Q: Joan asked, we own several rental homes and commercial properties. I understand that Joe Biden has proposed the elimination of the 1031 exchange process. What could be the potential impact on our wealth and tenants if Joe Biden becomes President and eliminates 1031 exchanges?
A: Joan this is a common consider by many owners of such investments around the US. 1031 exchanges (also called “Starker” or “like-kind” exchanges) allow real estate investors to defer tax payments after they sell real estate — provided that the investor subsequently reinvests in another property. This is an enormous benefit to real estate investors, obviously. But the benefits go much further. The entire real estate sector benefits from such exchanges, especially:
- Brokers and agents (more deals)
- Banks and mortgage lenders (more borrowers)
- Other property owners (more demand for real estate)
- Tenants (more and more affordable housing options)
- Cities and localities (higher property taxes, more investment)
Do not just take my word for it. In 2015, Professors David C. Ling and Milena Petrova (Universities of Florida and Syracuse, respectively) published The Economic Impact of Repealing or Limiting Section 1031 Like-Kind Exchanges in Real Estate. Their 93-page report found:
- In the longer run, rents would need to increase from eight to 13 percent to offset the effects of elimination.
- That would shrink the supply of available rental space for businesses and individuals.
- Price and rent effects would be more pronounced in high-tax states.
- “High-tax states” include, among others, California, New York, New Jersey, Hawaii, Oregon, and Minnesota.

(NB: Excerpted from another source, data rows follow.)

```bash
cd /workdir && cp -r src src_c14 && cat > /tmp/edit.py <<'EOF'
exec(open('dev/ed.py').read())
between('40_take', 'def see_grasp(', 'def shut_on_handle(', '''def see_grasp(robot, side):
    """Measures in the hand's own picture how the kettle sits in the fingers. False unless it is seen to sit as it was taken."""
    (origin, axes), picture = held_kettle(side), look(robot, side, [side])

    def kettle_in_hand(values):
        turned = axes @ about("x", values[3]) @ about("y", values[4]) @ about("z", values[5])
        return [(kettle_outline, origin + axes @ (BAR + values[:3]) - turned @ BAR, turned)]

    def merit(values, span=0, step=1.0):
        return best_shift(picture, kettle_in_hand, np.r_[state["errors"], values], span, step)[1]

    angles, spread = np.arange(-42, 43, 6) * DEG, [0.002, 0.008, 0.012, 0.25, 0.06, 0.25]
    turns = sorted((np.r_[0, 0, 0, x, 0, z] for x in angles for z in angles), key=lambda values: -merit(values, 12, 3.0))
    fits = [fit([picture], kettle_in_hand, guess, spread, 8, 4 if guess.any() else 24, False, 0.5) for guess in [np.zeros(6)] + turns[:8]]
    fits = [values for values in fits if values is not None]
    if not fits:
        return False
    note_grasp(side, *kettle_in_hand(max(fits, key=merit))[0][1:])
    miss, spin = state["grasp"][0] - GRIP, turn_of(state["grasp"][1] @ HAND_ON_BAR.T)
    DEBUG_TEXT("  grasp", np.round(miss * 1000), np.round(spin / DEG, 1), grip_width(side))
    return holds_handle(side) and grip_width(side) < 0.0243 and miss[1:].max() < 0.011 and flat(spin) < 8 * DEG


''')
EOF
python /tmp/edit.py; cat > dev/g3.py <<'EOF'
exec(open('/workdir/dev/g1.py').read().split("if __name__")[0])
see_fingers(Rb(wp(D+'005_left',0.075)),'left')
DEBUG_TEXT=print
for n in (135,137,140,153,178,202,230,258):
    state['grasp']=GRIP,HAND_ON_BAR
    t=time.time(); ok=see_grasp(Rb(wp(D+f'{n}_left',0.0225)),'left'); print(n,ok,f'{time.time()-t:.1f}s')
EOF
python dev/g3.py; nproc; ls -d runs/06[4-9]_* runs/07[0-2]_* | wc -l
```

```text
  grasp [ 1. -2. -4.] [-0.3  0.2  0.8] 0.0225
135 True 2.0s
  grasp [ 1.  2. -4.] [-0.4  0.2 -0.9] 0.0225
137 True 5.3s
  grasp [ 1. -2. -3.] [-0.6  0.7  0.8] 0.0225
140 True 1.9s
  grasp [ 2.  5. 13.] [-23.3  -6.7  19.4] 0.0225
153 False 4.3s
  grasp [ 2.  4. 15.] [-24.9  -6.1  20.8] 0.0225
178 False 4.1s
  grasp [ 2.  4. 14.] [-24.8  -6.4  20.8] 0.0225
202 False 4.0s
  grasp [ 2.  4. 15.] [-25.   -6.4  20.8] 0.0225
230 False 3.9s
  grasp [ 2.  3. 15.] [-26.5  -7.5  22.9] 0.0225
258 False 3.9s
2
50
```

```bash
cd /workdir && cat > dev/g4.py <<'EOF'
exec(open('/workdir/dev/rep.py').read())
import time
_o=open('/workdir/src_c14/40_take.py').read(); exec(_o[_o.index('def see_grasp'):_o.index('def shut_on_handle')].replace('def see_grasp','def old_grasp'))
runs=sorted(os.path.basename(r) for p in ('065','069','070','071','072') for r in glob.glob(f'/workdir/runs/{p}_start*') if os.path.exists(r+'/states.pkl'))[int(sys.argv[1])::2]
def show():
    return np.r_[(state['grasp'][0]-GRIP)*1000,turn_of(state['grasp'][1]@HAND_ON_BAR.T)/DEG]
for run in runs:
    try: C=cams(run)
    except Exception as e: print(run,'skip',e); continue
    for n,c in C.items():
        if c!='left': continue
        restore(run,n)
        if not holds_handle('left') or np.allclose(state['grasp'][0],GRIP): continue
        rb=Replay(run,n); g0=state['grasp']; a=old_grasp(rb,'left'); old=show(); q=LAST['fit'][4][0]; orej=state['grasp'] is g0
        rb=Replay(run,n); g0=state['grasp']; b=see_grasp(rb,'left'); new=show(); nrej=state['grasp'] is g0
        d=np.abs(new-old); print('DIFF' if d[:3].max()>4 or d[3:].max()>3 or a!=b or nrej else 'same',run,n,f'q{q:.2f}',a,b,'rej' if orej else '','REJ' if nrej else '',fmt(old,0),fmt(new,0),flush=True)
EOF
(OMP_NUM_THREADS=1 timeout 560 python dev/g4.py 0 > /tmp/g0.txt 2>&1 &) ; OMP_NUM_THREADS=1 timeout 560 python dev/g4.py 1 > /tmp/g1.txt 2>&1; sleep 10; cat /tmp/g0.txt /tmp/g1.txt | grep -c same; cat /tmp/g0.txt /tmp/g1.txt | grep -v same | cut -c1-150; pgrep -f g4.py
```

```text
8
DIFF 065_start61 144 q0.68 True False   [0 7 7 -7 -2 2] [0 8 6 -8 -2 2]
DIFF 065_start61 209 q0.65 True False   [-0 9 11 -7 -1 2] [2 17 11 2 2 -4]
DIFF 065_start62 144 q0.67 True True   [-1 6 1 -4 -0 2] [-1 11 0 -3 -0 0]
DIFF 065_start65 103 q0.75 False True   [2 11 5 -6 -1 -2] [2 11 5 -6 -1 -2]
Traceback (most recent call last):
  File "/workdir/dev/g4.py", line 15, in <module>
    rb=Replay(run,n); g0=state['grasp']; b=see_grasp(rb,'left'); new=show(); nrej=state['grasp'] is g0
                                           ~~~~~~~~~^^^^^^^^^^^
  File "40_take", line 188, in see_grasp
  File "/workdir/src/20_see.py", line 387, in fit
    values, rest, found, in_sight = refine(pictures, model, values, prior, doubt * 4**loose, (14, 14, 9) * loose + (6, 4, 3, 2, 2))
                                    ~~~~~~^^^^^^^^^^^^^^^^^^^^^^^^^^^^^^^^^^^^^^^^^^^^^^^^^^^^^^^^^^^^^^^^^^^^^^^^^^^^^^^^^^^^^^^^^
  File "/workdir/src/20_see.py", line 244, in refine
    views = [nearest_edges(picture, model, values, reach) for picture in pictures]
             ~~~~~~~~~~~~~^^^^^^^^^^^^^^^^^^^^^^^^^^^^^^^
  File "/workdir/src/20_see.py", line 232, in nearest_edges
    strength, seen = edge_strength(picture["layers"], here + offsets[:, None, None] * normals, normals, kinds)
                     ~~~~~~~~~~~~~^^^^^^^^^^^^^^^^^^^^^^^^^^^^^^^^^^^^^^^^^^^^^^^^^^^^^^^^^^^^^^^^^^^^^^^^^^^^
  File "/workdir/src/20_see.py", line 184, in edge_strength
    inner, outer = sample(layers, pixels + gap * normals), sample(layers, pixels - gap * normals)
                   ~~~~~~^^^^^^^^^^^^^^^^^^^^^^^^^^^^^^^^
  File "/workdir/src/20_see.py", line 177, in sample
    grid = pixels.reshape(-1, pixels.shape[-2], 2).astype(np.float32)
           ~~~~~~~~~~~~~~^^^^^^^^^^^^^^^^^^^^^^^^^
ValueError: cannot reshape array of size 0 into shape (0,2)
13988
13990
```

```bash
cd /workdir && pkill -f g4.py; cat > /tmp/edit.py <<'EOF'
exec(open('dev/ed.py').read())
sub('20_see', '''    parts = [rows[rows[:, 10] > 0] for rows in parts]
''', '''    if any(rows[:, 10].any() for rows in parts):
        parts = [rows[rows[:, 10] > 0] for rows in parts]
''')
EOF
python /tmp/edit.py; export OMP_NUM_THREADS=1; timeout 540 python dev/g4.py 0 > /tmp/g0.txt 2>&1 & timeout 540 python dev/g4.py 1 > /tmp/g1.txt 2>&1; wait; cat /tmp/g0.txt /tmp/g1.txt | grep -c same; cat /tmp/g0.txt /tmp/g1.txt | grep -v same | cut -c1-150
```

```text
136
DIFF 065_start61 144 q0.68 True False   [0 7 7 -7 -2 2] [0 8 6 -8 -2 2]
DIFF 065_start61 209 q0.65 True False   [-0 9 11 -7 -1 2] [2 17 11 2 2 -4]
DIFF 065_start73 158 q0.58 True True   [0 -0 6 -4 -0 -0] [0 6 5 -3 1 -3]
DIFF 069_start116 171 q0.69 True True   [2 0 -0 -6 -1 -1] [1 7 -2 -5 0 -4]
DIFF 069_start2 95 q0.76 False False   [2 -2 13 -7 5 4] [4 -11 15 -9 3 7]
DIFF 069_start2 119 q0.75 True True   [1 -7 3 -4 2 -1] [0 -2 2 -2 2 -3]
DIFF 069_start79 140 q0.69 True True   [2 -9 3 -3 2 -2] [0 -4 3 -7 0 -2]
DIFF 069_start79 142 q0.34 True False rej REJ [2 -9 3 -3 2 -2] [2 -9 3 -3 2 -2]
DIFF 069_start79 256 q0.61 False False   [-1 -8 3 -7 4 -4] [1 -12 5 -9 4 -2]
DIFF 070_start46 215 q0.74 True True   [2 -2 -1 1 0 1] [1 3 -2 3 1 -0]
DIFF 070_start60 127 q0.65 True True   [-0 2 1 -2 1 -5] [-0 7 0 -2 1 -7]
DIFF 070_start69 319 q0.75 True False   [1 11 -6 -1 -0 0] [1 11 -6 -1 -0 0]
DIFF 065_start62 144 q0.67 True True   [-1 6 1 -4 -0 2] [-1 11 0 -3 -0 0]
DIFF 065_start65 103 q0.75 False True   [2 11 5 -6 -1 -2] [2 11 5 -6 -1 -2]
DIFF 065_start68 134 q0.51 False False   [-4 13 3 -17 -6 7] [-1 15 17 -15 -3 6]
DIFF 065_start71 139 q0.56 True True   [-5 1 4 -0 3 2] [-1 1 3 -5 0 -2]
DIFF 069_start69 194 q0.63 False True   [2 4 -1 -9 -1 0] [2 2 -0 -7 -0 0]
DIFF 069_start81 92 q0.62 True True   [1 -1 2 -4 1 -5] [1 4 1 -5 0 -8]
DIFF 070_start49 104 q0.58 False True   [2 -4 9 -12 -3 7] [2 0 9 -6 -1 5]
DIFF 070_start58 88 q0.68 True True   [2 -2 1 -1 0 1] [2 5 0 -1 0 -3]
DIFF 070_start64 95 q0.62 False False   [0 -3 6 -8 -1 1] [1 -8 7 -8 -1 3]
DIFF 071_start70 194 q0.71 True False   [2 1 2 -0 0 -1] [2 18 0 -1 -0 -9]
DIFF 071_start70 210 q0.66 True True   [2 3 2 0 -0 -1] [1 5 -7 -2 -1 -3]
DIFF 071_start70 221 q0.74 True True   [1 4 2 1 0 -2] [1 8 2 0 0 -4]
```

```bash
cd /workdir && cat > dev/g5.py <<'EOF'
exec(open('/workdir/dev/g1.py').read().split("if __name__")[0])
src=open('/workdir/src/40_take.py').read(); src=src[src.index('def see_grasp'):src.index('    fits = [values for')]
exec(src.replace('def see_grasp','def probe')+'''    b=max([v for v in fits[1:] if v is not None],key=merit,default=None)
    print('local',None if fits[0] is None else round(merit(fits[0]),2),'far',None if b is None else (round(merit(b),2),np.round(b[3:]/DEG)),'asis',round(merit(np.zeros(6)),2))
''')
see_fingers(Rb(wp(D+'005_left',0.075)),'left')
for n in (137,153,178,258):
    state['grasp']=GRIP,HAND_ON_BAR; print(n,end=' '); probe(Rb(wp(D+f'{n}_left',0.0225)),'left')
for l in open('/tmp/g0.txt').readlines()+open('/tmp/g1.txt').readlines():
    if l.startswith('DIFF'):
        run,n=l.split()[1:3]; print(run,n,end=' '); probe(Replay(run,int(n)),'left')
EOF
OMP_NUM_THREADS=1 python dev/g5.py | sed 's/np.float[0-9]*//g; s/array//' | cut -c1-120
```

This study also dispelled the myth that 1031 exchanges are an end-around used by the rich to never pay taxes. In contrast with the common view that replacement properties in an exchange are frequently disposed of in a subsequent exchange to potentially avoid capital gain and depreciation tax liability indefinitely, we find that in 88 percent of those cases in our dataset investors dispose of properties acquired in a 1031 exchange through a taxable sale. And even more critically, the taxes paid are often higher than they otherwise would have been. The estimated taxes paid when an exchange is followed by a taxable sale are on average 19 percent higher than taxes paid when an ordinary sale is followed by an ordinary sale.
Ling and Petrova published a follow-up study in 2020. That study concluded that the elimination of the real estate exchanges would likely lead to a decrease in commercial real estate transactions, as well as, price declines in some markets.
In essence, the suggestion to eliminate 1031 exchanges won’t raise more revenue in the end. It’ll just trade lots of future tax revenue for less current tax revenue. And it’ll put a huge dent in the real estate sector. Ling and Petrova summed it up best:
“Overall, our analysis suggests that the cost of like-kind exchanges is likely largely overestimated, while their benefits are overlooked. The elimination of real estate exchanges will likely lead to a decrease in prices in the short-run, followed by an increase in rents in the longer run. These negative effects will be more pronounced in high tax states.
Elimination will also likely produce a decrease in real estate investment, an increase in investment holding periods, and an increase in the use of leverage.”
The Biden 1031 Plan Traffics in Several Myths
In my opinion, going after real estate investors is probably good politics. It’s just lousy economics.
That said, it is easy to see the attraction of targeting “like-kind” exchanges.
- only going to offend a relatively small voter base
- get to call plays from the Robin Hood economics playbook
- real estate transactions generate large tax bills
- benefits to landlords and developers aren’t popular; programs for the young and elderly are.
In fact: It’s a long-standing trope to say that “1031 exchanges favor the rich” at the expense of the working and renting masses.
This is an understandable conclusion if you’ve never interacted with 1031 exchanges or the relevant data.
As we’ve already discussed, the vast majority of 1031 exchangers follow up their exchange with a taxable sale. As we’ve seen that those sales bring in more tax revenue than otherwise would have generated. We could go on.
Other common trafficked 1031 myths:
* 1031 exchanges are a net drag on the economy * 1031 exchanges favor real estate developers * We don’t need 1031s anymore because of Opportunity Zones
Some of these are debatable. Others are completely wrong. Personally, I believe 1031 exchanges are important to overall wealth transfer planning for all Americans and need to remain an integral part of the US tax code.